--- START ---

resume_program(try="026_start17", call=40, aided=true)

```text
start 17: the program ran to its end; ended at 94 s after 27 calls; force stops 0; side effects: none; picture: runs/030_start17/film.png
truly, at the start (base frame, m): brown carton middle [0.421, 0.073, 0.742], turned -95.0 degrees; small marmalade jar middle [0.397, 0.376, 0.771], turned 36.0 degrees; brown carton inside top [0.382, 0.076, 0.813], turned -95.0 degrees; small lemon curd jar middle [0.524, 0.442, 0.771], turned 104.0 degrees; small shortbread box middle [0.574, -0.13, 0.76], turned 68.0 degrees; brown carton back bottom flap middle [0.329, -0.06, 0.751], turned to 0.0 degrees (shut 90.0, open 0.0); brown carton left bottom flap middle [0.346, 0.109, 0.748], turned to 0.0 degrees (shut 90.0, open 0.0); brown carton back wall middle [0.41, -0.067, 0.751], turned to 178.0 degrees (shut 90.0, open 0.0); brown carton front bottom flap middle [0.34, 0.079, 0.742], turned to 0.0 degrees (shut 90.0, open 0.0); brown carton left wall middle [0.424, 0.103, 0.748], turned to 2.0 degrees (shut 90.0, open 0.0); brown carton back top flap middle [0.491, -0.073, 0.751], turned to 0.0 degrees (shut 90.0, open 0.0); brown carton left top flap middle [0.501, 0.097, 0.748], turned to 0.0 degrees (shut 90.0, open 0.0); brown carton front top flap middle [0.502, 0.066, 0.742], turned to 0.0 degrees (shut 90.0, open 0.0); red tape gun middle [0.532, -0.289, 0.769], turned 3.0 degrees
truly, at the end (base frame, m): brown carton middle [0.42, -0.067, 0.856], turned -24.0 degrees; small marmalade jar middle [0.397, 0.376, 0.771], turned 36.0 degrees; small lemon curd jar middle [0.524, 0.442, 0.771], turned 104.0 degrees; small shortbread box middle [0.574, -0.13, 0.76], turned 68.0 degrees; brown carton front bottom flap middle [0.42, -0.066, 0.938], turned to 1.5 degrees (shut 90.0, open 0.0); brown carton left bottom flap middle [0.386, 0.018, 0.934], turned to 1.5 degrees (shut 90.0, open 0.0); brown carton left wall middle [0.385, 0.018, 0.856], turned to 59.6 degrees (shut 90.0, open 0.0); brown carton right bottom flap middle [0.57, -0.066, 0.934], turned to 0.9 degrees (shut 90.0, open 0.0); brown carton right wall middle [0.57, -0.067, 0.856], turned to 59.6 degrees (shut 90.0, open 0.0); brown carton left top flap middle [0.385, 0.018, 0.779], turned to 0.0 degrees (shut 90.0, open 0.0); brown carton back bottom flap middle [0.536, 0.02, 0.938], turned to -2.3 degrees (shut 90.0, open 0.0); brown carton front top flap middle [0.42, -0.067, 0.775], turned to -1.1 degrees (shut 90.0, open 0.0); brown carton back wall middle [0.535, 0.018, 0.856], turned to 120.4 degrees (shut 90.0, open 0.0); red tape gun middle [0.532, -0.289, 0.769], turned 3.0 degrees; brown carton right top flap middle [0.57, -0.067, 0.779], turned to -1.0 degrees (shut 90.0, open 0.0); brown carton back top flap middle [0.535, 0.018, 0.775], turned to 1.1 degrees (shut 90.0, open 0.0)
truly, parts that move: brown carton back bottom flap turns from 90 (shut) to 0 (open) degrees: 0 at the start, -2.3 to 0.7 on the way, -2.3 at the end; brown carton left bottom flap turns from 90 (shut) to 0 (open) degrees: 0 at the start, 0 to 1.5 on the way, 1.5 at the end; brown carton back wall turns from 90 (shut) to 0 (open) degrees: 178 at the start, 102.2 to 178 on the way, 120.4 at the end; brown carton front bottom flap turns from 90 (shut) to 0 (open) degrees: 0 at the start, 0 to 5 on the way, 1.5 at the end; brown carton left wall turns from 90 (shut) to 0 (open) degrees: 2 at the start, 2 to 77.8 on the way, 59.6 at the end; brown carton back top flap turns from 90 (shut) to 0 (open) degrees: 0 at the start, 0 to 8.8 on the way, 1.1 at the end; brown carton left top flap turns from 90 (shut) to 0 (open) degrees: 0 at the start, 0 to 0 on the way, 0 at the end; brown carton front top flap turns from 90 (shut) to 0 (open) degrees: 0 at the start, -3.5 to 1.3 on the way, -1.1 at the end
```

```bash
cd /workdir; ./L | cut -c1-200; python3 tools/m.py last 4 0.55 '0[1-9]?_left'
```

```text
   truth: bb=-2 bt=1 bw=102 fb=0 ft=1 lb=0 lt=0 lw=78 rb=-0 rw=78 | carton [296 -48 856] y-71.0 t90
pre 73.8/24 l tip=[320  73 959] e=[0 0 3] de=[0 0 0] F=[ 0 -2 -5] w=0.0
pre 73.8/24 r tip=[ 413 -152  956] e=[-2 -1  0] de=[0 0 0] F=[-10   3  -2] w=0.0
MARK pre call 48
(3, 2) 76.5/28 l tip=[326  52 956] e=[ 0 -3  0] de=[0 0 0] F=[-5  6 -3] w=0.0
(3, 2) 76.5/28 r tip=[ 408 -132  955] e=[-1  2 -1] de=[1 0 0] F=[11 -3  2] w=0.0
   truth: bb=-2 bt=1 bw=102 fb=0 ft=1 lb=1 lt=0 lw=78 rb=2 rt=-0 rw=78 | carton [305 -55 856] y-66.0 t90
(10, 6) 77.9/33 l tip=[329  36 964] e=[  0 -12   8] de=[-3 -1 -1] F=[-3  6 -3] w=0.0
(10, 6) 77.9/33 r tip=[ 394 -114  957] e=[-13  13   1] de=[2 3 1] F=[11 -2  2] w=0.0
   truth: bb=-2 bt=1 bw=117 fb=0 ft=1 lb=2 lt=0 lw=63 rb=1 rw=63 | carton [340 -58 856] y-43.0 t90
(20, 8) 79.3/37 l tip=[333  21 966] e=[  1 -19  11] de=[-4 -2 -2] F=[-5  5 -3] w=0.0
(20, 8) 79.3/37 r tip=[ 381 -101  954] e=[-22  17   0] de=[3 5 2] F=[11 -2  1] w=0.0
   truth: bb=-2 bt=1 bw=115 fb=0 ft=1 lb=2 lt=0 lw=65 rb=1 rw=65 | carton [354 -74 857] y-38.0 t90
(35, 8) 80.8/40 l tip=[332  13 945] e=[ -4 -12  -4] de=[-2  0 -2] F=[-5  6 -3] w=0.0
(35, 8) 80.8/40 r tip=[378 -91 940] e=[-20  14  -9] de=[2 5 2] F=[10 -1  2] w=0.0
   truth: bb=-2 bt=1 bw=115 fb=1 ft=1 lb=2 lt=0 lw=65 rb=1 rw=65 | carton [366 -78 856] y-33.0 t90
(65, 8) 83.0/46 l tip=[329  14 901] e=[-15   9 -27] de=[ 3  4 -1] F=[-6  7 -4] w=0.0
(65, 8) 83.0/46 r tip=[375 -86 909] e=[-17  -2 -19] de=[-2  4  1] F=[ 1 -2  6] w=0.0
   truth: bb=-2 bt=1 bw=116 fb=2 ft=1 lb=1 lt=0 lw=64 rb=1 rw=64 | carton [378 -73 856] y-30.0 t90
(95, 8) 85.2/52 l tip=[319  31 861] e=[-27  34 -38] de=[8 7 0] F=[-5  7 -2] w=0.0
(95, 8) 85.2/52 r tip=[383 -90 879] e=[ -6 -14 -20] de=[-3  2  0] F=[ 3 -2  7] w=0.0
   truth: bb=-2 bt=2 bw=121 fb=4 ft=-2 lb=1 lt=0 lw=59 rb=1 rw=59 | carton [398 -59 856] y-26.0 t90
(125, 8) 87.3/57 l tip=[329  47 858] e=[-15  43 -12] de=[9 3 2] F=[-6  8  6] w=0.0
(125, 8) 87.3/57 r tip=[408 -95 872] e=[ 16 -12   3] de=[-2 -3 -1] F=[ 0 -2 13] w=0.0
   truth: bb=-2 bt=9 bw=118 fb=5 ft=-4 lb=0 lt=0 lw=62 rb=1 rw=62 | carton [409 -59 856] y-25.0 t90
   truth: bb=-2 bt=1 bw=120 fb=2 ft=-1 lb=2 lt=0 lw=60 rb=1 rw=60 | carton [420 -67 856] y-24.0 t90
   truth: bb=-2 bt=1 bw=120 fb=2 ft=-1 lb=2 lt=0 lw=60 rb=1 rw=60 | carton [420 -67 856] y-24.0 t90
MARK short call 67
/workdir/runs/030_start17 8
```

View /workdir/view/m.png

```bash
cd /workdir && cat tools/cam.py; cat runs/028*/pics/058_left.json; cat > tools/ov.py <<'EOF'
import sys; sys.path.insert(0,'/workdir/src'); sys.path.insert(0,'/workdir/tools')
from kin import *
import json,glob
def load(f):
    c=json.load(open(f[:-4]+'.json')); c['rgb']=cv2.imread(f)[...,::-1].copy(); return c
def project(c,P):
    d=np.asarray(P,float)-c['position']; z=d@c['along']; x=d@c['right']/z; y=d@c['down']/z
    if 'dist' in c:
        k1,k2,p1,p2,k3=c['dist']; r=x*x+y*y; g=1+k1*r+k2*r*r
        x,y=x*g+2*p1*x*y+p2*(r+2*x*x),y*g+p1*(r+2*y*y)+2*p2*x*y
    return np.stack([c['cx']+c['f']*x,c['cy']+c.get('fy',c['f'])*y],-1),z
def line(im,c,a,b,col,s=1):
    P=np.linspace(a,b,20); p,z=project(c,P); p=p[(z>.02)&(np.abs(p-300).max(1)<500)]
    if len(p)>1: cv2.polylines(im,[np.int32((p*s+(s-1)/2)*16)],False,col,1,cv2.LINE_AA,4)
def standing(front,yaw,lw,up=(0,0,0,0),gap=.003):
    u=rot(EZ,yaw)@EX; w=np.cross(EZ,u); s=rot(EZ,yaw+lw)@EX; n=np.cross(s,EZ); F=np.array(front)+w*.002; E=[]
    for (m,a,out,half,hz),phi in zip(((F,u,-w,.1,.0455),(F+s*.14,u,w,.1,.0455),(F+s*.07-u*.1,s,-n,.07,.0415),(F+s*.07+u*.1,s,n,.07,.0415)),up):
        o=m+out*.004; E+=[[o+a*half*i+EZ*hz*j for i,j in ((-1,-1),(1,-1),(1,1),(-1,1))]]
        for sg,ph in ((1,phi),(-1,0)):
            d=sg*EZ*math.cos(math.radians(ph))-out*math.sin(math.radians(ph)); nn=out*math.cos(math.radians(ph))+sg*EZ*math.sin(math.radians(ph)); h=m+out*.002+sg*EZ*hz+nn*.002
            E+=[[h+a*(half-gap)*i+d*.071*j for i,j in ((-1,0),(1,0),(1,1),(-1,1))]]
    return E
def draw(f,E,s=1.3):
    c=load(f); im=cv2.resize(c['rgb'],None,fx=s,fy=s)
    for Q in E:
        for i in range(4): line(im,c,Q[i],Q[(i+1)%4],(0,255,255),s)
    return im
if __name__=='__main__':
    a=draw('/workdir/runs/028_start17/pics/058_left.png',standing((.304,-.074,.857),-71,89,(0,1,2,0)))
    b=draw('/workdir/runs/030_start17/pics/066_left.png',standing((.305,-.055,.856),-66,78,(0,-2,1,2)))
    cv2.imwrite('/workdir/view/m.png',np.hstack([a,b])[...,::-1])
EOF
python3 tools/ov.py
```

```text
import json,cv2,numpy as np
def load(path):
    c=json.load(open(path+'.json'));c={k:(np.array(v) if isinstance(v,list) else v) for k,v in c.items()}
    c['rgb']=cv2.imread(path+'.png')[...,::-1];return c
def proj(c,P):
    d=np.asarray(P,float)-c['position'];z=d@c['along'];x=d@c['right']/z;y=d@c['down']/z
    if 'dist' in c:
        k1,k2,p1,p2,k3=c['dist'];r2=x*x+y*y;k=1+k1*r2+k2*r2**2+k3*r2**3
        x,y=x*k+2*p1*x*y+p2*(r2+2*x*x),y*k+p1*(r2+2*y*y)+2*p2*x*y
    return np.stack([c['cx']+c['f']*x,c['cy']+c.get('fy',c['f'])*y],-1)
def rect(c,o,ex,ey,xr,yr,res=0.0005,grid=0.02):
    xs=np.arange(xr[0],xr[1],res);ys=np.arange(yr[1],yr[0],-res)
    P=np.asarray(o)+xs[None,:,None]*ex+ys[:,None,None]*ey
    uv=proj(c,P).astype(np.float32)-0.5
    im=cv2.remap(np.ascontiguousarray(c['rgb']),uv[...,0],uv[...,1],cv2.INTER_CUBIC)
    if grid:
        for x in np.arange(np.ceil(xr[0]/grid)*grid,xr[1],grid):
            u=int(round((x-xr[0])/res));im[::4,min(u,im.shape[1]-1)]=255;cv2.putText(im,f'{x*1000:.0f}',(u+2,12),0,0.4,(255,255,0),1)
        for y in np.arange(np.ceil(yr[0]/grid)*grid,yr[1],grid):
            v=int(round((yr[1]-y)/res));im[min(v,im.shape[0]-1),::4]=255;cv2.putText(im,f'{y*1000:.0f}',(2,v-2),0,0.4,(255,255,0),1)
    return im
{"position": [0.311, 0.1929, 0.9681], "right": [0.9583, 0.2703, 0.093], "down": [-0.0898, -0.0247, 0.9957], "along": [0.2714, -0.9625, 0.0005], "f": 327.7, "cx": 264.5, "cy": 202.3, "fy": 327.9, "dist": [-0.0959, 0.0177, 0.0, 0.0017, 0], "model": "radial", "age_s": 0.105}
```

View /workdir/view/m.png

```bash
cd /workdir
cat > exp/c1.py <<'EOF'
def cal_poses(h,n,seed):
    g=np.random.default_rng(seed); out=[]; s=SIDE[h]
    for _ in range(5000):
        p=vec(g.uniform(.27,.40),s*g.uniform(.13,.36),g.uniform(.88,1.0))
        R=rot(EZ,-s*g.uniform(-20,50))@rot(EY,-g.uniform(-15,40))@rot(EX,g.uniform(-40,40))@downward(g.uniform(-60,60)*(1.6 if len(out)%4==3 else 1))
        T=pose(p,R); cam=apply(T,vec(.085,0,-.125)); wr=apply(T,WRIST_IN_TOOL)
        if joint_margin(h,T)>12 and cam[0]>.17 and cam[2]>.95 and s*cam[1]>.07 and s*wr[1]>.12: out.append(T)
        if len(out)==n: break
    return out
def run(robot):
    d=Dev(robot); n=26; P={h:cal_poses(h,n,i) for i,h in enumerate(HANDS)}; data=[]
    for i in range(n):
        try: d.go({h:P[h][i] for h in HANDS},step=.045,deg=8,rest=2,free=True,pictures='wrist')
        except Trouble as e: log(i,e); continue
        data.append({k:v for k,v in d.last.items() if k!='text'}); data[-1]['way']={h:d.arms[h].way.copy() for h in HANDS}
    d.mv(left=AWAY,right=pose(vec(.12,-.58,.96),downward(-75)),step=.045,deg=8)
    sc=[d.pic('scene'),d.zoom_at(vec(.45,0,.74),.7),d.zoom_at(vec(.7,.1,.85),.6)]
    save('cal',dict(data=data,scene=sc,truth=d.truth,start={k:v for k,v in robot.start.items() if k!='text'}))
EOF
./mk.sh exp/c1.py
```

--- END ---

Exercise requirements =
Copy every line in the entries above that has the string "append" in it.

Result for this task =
        if joint_margin(h,T)>12 and cam[0]>.17 and cam[2]>.95 and s*cam[1]>.07 and s*wr[1]>.12: out.append(T)
        data.append({k:v for k,v in d.last.items() if k!='text'}); data[-1]['way']={h:d.arms[h].way.copy() for h in HANDS}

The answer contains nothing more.